Насколько нам теперь известно, мало что из этих скромных рекомендаций было осуществлено, если вообще что-либо было сделано. Ресурсы, находившиеся в общем владении, если они еще существовали, были быстро приватизированы и, как правило, попали в руки землевладельческой элиты. В Индонезии в начале 60-х годов возросло давление с целью добиться быстрейшего вступления в силу нового земельного закона, который был принят в 1960 г. на волне популизма, поднявшейся в предшествующий период. Ответом был военный переворот 1965 г., который положил конец усилиям, инициированным снизу, с целью улучшения положения маргинальных и безземельных крестьян, которые составляли большинство населения сельских районов Явы [Breman, 1983].

Мое заключение сводится к тому, что прокапиталистическая сельскохозяйственная политика, проводившаяся в постколониальную эру, только усилила бедность и бесправие среды основной крестьянской массы. Хотя мрачные прогнозы о массовом изгнании рабочей силы в результате рационализации и механизации хозяйственной деятельности не сбылись, рост занятости в сельском хозяйстве не смог компенсировать рост сельского населения в Азии.
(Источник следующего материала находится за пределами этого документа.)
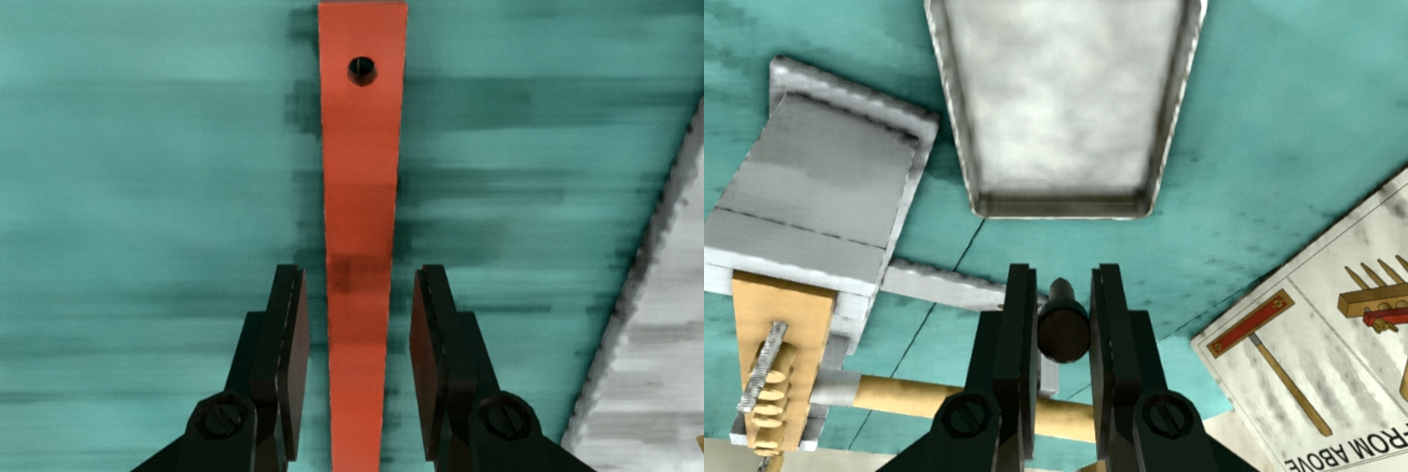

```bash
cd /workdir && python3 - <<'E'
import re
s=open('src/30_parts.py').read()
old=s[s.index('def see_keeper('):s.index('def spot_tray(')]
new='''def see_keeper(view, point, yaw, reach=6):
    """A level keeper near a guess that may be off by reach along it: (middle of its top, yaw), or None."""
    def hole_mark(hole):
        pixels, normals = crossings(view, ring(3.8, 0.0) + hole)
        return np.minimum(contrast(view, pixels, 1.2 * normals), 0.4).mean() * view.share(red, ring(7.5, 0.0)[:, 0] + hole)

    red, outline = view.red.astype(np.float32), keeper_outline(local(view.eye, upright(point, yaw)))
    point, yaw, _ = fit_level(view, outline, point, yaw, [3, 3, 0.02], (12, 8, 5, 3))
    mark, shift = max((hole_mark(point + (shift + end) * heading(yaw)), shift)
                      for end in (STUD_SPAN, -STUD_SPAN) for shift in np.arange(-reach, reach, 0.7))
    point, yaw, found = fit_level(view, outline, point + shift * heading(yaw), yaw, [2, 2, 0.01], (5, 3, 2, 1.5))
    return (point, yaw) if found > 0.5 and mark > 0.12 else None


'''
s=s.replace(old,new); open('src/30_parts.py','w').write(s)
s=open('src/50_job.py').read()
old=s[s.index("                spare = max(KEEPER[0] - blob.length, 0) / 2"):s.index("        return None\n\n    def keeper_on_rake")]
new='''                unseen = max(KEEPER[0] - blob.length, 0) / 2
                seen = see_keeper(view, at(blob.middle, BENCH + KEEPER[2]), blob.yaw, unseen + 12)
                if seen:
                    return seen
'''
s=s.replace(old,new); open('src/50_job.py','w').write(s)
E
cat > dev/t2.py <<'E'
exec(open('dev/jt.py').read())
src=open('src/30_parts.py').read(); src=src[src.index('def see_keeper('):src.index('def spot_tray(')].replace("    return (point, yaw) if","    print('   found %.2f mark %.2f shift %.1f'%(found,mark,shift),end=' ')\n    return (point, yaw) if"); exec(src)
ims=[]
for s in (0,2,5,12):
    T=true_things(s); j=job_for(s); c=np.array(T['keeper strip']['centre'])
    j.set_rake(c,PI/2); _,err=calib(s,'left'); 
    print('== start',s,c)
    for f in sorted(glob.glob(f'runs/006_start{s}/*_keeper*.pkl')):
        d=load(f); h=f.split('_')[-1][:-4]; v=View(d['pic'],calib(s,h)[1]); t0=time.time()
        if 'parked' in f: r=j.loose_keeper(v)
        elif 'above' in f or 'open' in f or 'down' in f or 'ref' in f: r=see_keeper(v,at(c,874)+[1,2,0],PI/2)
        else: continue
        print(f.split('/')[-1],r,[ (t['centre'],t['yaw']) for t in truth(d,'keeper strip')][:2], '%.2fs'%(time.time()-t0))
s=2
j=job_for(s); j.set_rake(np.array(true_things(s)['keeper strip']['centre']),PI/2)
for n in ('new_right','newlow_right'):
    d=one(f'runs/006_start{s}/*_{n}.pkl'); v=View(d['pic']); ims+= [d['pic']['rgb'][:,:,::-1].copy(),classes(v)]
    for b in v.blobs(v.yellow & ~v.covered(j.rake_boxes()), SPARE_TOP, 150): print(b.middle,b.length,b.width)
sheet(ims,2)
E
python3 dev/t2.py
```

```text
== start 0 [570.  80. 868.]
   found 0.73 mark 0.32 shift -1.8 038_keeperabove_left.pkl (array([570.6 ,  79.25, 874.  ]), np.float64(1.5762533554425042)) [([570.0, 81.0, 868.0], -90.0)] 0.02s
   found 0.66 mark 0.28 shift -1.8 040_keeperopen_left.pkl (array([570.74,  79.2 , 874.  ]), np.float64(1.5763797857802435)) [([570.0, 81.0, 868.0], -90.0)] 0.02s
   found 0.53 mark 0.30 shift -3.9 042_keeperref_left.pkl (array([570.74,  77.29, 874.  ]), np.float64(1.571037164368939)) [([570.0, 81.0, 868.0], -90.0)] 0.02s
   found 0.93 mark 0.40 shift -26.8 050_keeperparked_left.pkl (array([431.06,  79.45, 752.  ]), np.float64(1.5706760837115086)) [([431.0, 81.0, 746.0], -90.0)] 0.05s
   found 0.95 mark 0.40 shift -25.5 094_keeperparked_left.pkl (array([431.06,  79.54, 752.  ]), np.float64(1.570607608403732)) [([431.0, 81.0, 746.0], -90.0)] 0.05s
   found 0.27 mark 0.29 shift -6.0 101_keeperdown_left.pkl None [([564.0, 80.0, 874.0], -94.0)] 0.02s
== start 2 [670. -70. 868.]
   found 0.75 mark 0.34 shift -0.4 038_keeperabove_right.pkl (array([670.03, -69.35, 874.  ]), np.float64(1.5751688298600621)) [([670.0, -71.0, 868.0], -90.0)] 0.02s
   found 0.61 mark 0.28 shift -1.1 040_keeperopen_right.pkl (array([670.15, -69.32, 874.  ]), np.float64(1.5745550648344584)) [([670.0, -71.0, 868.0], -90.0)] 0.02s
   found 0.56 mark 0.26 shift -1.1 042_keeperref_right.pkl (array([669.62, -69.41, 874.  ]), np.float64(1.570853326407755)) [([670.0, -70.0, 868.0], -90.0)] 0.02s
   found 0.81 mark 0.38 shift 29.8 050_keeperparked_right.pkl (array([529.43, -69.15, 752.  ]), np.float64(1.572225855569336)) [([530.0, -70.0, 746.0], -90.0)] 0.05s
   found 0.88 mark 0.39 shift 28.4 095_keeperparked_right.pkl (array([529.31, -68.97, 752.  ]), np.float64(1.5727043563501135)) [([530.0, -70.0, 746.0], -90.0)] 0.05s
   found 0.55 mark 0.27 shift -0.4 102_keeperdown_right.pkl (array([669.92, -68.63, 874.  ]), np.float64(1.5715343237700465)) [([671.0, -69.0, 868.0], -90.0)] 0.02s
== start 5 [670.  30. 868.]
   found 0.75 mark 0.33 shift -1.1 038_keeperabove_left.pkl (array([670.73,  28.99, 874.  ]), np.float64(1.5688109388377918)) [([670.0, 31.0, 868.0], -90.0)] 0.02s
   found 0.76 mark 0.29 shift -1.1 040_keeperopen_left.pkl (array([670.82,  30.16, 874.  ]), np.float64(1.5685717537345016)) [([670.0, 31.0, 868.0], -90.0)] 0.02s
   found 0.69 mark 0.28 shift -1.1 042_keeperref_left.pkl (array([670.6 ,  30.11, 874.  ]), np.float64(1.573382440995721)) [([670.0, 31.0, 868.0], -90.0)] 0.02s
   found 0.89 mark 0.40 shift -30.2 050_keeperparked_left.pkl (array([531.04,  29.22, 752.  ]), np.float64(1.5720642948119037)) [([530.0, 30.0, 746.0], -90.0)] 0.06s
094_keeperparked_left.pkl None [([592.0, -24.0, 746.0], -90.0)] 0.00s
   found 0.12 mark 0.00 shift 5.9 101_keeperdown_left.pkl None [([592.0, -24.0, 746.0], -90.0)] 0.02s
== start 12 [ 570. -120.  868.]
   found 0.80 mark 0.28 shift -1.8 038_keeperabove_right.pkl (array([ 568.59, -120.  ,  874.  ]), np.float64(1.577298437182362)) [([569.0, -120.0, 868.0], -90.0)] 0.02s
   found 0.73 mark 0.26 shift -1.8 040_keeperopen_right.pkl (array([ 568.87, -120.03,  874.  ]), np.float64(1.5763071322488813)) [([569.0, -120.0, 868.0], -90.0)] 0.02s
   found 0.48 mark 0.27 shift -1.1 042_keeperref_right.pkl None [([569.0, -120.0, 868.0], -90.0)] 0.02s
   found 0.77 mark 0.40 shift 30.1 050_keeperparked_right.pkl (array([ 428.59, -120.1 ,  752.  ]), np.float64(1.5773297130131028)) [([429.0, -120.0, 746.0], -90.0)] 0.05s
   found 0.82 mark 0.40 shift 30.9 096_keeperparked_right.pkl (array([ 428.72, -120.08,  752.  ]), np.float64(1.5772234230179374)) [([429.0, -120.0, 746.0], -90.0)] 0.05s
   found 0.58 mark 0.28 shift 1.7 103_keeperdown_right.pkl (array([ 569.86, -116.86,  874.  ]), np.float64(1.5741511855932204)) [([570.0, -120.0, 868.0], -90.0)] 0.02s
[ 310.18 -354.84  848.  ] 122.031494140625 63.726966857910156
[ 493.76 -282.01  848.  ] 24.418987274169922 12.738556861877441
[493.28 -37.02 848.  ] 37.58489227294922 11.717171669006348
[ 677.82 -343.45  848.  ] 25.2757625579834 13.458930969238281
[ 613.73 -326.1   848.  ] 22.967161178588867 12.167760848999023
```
Ежегодник World Labour Report, издающийся Международной организацией труда, показывает, что самодеятельная занятость в сельском хозяйстве постепенно вытесняется работой по найму. Было бы преждевременно трактовать эту тенденцию как постепенную пролетаризацию. Превращение самодеятельных крестьян в наемных работников связано с изменением образа жизни, в результате чего даже средние землевладельцы отдают предпочтение надзору над сельскохозяйственными работами, а для выполнения их нанимаются работники. Это содействует созданию рынка сельской рабочей силы в капиталистическом смысле.

Крайняя нищета значительного большинства безземельных крестьян является следствием того, что предложение рабочей силы намного превосходит спрос на нее. Сценарий, разработанный национальным правительством после обретения независимости, предполагал отток избыточного сельского населения в города, где оно должно было пополнить ряды промышленных рабочих. В бывших колониальных странах Азии, однако, крупная промышленность развивалась намного медленнее, и производство там было намного менее трудоемким, чем планировалось ранее. Поэтому возможности бегства в города оказались ограниченными, а, как мы увидим далее, эмиграция также не представляется реальным выходом из положения. Люди были бы готовы оставить свою страну, однако, для излишков азиатского сельского населения не существует Нового Света, где оно могло бы осесть, как это произошло с пролетаризированными массами из Европы одно столетие тому назад. Потенциальные эмигранты в наши дни несут на себе ярлык «экономических беженцев», термин, строго негативный смысл которого показывает, что эти люди, бывшие балластом в своей собственной стране, вряд ли нужны кому бы то ни было еще в мире. Мой окончательный вывод состоит в том, что, во-первых, численность сельского пролетариата в Азии значительно превосходит его численность в сельской Европе, в то время как сельское хозяйство еще представляло там наиболее важный источник занятости. Во-вторых, вялый процесс индустриализации в Азии в сочетании с ростом населения, численность которого только недавно начала уменьшаться, резко ухудшили положение сельских низов.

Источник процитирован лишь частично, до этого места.